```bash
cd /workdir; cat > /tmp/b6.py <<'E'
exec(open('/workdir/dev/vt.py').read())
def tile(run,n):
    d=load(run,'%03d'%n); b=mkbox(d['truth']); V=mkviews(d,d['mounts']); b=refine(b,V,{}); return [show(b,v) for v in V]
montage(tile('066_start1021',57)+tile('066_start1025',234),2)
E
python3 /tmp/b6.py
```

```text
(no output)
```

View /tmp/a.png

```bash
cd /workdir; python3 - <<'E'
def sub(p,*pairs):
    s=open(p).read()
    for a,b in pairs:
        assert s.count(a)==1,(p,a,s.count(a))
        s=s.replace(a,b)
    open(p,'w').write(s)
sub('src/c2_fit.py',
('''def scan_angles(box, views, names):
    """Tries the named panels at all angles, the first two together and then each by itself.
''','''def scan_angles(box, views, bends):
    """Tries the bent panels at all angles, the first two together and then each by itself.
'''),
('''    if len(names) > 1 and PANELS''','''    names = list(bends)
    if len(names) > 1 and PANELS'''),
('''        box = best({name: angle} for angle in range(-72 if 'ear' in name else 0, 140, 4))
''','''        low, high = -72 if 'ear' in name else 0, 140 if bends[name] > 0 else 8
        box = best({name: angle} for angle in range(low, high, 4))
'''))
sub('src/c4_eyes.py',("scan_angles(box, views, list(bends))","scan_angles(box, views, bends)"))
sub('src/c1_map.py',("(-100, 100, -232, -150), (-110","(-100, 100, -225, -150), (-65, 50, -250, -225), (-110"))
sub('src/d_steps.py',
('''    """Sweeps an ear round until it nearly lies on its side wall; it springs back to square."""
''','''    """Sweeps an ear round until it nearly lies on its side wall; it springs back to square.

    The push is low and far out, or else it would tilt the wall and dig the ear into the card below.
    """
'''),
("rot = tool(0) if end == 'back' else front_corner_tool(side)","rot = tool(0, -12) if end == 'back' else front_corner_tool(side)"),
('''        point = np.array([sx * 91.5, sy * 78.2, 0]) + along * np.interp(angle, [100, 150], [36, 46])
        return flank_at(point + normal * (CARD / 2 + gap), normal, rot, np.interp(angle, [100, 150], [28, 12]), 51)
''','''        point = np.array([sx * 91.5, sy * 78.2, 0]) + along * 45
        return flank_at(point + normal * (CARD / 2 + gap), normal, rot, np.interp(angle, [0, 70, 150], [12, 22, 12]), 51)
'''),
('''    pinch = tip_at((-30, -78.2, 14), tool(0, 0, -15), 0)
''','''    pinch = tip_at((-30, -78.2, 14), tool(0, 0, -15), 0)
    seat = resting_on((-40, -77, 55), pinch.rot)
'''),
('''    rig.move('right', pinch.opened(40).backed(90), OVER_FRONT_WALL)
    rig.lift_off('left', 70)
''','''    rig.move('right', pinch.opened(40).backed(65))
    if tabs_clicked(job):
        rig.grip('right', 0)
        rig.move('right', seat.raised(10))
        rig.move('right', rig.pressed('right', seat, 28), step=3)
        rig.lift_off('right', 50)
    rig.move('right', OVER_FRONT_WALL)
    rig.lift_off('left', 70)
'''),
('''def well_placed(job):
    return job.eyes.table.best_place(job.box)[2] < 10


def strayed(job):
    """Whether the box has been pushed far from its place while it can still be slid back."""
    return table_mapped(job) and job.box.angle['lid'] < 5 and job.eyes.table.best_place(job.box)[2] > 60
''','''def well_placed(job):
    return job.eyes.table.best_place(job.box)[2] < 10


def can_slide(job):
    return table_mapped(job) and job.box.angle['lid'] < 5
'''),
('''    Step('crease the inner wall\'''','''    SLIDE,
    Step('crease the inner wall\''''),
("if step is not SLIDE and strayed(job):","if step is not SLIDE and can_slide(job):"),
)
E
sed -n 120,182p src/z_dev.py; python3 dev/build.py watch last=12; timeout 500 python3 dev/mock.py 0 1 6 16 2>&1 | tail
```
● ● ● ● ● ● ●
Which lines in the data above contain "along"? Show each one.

('''        point = np.array([sx * 91.5, sy * 78.2, 0]) + along * np.interp(angle, [100, 150], [36, 46])
''','''        point = np.array([sx * 91.5, sy * 78.2, 0]) + along * 45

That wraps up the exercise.